At the same time, Dr. Ranzani and his students are focused on accessibility. Despite its sophistication, the robot’s materials are inexpensive. 

“The robot itself costs well below $100,” he said. “The most expensive part is a stabilizer made from nitinol, the same material used in stents, but it can be sterilized and reused. We want hospitals of all sizes, not just the biggest ones, to be able to use it.”

It will still take years for the system to reach human trials. The team must first scale its studies to larger animal populations, test the robot across different surgeons and operating conditions, and confirm its safety and efficacy.

Dr. Ranzani estimates at least five to six years before the first use in humans. 

“If a medical device is released in 15 years from idea to actual use, that’s fast,” Yañez said. 

But the trajectory is clear. 

From the first fragile prototypes to a robot now operating inside a beating heart, the field of soft robotics in medical applications is moving from theory to practice. 

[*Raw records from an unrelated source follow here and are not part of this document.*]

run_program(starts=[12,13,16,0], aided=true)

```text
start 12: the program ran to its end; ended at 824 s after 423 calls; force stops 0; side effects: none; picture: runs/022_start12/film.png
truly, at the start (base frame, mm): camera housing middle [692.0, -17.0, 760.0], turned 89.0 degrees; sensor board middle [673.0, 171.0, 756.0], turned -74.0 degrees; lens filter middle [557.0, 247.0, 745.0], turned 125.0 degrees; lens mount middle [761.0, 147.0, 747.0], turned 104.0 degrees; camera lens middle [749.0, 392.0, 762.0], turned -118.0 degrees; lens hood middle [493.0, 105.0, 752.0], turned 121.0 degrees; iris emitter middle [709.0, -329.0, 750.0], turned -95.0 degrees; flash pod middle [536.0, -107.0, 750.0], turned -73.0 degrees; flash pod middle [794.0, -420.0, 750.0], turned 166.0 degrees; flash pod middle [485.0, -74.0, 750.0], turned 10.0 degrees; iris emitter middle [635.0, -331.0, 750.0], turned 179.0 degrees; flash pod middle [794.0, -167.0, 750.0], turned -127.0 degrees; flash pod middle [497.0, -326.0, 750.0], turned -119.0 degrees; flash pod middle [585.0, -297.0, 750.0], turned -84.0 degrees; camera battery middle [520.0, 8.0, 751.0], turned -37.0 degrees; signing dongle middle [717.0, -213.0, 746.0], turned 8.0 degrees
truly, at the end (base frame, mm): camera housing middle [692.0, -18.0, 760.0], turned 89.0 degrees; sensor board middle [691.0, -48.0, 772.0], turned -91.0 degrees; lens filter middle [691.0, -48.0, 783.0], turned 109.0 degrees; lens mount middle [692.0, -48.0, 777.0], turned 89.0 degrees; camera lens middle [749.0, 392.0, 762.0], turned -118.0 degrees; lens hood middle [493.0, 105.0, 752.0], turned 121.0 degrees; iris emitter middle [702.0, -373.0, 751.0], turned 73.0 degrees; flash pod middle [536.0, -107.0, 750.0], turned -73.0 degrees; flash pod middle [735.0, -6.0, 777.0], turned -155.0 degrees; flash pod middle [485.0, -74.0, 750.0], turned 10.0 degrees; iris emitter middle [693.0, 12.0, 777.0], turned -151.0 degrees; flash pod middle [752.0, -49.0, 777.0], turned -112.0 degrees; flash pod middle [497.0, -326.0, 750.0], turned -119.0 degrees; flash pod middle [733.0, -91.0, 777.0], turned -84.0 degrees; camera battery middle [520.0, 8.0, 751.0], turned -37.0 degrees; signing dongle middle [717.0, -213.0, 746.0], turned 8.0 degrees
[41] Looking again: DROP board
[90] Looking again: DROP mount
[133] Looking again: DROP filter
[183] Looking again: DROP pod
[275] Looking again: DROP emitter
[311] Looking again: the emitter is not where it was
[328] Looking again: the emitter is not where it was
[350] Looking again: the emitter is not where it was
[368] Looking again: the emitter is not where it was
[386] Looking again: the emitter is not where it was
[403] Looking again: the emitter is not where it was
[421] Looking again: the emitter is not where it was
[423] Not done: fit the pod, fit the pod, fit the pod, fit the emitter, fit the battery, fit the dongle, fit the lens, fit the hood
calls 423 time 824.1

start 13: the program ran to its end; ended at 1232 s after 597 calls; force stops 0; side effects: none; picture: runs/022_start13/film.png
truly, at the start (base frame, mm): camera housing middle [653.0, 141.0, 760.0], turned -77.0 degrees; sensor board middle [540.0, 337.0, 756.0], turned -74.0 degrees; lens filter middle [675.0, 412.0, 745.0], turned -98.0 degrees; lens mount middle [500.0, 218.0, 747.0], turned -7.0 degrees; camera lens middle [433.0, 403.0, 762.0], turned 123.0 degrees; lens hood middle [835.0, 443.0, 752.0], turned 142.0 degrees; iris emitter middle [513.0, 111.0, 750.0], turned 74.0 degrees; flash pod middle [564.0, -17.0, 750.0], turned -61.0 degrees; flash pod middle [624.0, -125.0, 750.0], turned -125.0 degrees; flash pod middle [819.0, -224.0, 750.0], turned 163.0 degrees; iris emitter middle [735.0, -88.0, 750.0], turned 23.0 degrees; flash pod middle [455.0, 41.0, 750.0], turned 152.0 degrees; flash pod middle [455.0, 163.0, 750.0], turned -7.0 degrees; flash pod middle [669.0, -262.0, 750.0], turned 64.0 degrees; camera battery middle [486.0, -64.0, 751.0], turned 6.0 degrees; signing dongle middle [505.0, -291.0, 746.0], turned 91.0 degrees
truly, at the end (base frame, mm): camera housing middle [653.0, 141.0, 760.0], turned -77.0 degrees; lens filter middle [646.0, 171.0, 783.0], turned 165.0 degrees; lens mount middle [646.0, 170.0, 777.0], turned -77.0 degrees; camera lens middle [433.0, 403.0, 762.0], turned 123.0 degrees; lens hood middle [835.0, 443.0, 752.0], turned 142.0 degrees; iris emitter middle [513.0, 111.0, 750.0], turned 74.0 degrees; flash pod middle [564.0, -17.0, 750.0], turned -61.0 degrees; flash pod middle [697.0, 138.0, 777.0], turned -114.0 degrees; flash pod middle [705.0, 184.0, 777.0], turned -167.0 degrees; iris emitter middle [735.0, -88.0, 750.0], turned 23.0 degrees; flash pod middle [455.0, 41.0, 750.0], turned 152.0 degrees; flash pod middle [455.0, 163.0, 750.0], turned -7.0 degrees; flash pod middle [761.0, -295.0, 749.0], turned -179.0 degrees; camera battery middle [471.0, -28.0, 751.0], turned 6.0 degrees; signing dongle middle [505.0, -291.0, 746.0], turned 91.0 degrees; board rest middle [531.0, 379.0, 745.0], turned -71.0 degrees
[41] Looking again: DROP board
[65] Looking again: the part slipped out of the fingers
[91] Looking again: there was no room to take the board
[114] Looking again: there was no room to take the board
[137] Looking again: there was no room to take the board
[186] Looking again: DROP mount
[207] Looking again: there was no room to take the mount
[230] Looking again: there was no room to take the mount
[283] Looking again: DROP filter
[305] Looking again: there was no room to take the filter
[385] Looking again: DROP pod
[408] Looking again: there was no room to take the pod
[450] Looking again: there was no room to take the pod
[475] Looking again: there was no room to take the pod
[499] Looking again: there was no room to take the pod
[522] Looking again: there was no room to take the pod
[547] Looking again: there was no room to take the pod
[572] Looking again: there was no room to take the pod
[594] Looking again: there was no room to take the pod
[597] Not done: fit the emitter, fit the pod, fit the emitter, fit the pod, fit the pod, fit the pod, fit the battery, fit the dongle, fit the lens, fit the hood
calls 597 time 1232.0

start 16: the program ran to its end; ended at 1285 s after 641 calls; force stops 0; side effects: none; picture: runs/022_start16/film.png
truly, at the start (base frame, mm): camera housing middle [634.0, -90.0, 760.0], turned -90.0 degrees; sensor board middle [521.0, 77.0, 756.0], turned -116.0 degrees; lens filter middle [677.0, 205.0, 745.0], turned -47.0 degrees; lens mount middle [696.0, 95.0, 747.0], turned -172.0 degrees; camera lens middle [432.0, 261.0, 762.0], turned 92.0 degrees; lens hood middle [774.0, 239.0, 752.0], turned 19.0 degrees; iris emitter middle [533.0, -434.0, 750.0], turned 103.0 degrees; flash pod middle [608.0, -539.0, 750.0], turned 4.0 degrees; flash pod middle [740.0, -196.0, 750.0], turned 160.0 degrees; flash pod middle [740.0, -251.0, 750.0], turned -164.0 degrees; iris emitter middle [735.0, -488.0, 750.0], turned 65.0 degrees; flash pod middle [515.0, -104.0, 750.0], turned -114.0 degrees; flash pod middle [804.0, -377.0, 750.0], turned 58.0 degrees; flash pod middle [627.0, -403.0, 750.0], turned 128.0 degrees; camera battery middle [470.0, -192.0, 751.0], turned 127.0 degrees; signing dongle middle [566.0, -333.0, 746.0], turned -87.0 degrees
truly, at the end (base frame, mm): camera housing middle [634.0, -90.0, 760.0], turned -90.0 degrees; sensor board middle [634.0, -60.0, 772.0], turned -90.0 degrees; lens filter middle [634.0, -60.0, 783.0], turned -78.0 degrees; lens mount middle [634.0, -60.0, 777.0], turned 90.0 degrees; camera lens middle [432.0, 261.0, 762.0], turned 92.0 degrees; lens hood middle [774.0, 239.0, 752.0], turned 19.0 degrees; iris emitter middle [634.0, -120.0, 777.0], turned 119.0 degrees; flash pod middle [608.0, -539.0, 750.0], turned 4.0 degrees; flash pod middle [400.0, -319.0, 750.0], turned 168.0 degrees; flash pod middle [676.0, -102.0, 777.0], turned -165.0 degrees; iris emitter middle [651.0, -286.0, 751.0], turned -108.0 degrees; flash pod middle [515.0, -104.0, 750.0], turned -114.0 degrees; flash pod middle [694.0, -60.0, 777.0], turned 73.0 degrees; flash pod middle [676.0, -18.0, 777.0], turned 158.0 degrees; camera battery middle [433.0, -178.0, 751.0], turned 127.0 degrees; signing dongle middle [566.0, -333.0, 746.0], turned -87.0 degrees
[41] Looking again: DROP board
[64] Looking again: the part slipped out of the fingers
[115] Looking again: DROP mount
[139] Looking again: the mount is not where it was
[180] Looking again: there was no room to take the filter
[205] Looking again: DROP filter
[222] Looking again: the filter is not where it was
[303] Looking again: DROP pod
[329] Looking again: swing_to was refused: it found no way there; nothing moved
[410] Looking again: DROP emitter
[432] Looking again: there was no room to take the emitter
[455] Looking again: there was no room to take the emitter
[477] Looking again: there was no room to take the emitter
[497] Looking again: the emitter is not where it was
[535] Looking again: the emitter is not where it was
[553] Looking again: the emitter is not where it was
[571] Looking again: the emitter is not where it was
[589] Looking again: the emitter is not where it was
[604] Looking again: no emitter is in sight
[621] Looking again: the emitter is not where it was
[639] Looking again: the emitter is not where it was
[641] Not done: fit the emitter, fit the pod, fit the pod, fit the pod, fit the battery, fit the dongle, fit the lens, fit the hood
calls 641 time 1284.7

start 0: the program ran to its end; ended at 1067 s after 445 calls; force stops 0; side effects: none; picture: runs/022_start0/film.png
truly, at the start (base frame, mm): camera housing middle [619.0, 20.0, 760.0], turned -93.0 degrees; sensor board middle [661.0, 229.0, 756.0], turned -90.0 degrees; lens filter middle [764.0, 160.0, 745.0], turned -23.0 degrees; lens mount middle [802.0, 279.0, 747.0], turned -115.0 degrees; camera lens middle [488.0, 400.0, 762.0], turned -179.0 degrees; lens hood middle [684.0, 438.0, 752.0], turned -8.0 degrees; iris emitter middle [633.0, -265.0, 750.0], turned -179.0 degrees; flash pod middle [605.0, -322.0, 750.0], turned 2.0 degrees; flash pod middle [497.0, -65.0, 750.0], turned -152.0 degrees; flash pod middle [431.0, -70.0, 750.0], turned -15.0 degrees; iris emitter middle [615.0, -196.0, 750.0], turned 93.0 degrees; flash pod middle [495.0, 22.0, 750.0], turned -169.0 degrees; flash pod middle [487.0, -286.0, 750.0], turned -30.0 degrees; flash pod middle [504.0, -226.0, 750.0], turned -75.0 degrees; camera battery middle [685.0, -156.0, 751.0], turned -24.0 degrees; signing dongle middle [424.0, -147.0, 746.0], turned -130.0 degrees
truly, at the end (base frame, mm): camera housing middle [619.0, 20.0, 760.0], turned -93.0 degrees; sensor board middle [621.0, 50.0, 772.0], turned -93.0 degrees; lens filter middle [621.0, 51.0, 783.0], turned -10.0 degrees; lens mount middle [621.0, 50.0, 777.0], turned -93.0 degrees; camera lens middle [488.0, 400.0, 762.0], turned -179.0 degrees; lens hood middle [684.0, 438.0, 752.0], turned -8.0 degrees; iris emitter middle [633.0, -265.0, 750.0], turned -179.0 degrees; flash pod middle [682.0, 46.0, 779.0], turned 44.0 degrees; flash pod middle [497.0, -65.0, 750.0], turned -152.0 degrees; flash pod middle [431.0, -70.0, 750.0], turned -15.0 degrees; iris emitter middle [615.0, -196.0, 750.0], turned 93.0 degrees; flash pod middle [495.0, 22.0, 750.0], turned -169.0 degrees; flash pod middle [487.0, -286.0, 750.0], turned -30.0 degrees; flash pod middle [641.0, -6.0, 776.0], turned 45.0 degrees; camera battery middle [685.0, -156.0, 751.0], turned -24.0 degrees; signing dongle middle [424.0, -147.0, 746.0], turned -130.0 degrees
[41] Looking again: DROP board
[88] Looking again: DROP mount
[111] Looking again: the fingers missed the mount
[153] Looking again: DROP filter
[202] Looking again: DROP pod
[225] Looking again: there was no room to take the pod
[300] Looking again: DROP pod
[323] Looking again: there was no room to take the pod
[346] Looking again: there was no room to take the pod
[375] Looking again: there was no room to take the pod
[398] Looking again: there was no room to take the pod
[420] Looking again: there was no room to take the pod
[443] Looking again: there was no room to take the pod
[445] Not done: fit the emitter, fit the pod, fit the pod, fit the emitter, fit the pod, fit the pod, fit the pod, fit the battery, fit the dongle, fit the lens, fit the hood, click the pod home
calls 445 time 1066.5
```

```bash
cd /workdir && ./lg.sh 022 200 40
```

“We’re not just making surgeries faster,” Dr. Ranzani says. “We’re making surgeries possible that couldn’t be done before.”

Because the robot’s compliant, flexible materials allow it to move with the heart’s beating rather than fighting it, the robot has a key advantage over traditional instruments that struggle to maintain precision in such a dynamic, high-stakes environment. The soft robot enables intricate procedures that were previously too risky or technically challenging to attempt. 

This soft robotic system does not exert control—it cooperates, offering a small glimpse of a future in which medicine moves as naturally as the body itself.


Tommaso Ranzani is an Assistant Professor in the Department of Mechanical Engineering, Biomedical Engineering, and the Division of Materials Science and Engineering at Boston University. His research focuses on soft and bioinspired robotics with applications ranging from underwater exploration to surgical and wearable devices. He is interested in expanding the capabilities of soft robots across multiple scales to develop novel reconfigurable soft-bodied robots capable of operating in environments inaccessible to traditional robots.

Leonardo Zamora Yañez is a third-year PhD student in the Department of Mechanical Engineering. His research focuses on soft robotic systems for beating-heart procedures. He is interested in advancing the design, modeling, and control of soft robots for applications in minimally invasive surgery.